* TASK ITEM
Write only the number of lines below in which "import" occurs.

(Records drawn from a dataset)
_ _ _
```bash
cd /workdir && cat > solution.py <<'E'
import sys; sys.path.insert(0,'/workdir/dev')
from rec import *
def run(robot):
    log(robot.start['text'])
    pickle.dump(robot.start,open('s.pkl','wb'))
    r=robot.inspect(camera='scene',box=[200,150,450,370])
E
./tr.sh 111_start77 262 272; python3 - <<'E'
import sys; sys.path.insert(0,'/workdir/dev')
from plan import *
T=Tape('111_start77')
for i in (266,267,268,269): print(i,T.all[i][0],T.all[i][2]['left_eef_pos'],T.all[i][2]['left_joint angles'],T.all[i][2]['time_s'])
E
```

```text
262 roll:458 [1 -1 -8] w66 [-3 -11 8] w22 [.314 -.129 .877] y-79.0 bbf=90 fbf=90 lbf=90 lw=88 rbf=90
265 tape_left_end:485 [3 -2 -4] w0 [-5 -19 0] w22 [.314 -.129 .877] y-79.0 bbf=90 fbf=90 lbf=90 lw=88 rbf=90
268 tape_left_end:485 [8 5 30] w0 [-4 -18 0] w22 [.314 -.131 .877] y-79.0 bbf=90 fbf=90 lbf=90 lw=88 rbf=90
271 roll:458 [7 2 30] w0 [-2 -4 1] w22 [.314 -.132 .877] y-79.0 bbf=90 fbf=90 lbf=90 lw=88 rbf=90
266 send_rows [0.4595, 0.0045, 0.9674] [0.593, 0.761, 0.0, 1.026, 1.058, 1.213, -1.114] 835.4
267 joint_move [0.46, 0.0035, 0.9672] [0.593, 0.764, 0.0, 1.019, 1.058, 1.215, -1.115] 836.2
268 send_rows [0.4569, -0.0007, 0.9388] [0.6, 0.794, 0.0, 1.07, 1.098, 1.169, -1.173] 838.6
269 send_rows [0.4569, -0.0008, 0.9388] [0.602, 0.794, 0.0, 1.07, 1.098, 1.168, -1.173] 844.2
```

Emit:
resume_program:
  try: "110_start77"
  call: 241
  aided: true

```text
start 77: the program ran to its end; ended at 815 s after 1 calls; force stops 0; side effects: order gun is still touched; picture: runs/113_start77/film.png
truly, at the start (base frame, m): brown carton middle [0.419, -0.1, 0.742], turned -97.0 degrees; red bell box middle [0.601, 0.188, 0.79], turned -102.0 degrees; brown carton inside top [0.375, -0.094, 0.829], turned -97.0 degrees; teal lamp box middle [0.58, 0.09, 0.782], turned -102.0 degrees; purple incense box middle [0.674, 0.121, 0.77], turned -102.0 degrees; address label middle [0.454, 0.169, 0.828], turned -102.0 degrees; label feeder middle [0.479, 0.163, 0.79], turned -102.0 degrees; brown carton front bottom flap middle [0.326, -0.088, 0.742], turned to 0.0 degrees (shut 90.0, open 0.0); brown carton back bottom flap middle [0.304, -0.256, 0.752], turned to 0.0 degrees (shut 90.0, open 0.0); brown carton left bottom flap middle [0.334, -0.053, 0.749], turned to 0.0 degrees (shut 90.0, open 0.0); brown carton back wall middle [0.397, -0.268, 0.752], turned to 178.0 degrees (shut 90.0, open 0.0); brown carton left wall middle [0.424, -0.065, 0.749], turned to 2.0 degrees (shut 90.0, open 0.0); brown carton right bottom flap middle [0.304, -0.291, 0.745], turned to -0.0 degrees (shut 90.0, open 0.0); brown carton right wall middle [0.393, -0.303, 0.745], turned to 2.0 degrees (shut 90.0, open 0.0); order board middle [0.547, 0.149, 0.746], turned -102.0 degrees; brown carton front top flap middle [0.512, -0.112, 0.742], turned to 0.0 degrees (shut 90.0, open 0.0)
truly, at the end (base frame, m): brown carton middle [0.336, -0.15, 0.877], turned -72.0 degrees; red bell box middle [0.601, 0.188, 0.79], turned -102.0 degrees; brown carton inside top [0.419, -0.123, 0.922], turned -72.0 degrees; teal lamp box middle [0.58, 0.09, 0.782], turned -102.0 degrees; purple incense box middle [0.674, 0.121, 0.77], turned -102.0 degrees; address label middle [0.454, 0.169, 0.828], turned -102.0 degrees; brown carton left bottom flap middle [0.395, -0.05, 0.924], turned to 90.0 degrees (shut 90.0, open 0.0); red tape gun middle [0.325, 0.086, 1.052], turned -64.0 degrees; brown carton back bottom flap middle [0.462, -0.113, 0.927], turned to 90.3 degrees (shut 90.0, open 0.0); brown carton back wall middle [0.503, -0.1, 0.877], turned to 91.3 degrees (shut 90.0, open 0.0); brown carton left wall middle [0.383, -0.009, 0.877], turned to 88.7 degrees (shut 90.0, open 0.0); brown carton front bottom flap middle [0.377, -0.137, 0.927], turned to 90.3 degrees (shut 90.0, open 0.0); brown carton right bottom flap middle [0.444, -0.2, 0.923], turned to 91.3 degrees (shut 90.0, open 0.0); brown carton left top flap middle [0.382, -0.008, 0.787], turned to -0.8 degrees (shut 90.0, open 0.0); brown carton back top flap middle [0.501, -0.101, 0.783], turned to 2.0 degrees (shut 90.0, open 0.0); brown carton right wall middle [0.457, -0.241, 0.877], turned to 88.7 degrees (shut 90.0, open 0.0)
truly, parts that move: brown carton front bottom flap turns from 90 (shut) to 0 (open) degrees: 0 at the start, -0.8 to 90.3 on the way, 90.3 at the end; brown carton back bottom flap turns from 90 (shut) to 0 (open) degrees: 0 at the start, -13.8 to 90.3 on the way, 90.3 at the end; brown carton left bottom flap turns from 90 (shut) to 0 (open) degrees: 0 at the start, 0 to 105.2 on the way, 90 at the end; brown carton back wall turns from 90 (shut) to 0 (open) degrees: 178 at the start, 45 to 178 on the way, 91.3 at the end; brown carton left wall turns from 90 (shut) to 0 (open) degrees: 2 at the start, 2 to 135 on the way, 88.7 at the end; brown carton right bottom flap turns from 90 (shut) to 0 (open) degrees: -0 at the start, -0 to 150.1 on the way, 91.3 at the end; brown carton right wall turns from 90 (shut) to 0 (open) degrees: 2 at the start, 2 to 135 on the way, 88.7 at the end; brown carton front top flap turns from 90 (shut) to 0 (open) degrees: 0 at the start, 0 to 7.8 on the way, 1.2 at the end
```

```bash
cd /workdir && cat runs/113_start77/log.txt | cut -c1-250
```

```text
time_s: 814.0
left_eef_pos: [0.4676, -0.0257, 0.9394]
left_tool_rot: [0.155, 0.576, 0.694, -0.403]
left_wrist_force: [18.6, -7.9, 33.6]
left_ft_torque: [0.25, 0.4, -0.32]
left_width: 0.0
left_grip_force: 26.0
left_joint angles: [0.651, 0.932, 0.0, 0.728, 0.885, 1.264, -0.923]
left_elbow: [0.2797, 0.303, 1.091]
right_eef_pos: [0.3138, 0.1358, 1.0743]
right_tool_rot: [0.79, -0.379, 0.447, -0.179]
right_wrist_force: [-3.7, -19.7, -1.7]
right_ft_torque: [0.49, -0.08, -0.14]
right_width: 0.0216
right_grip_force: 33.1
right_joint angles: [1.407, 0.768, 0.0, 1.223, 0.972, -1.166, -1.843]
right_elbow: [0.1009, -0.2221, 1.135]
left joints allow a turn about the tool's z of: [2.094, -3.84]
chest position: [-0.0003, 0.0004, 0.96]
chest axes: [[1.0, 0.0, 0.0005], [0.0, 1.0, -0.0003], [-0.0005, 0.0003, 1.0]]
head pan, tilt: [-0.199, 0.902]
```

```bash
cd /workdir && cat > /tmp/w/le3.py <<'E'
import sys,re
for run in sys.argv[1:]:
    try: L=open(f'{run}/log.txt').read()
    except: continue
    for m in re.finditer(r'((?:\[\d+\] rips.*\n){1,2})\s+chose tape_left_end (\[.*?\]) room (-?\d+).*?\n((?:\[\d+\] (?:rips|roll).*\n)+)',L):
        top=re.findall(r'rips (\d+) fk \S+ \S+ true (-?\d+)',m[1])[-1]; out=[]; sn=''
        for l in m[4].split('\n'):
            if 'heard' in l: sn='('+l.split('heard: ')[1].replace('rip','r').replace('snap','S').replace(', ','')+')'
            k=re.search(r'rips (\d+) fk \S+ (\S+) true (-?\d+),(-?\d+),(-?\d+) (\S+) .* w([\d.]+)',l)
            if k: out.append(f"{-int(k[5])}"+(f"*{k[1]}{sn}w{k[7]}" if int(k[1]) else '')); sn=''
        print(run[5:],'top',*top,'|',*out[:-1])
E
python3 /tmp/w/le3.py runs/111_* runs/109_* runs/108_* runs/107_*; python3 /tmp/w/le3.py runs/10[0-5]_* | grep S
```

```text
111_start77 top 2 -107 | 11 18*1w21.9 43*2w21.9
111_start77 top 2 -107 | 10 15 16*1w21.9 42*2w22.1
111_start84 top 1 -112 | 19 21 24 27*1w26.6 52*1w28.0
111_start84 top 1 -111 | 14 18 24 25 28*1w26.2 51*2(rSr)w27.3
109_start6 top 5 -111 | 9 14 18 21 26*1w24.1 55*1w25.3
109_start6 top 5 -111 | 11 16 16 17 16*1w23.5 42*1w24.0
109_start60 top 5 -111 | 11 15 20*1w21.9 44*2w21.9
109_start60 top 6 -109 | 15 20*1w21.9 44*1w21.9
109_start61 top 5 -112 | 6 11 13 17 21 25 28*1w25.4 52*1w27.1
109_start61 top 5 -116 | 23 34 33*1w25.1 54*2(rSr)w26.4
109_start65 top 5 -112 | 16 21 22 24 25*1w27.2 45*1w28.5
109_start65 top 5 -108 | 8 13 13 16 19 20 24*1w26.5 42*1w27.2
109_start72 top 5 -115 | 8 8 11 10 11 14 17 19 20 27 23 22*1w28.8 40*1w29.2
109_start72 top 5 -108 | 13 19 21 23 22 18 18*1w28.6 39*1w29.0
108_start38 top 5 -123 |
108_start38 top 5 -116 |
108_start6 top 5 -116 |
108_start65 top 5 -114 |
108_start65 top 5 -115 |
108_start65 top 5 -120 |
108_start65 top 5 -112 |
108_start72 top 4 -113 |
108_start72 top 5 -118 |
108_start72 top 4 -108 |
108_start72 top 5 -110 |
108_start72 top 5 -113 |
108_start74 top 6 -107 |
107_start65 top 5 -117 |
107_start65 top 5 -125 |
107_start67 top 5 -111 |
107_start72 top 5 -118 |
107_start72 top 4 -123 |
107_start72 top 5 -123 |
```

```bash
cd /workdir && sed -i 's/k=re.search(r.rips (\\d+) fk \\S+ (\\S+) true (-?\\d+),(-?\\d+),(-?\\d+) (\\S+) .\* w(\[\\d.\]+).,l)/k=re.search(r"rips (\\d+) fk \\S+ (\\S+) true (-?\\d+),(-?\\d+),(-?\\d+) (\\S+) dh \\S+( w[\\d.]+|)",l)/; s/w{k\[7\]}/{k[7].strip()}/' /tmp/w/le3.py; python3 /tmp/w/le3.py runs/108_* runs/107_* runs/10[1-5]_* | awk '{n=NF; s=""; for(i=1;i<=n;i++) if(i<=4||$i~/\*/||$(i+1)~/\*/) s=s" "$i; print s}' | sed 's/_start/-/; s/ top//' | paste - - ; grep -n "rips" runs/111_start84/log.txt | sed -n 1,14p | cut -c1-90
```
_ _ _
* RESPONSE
5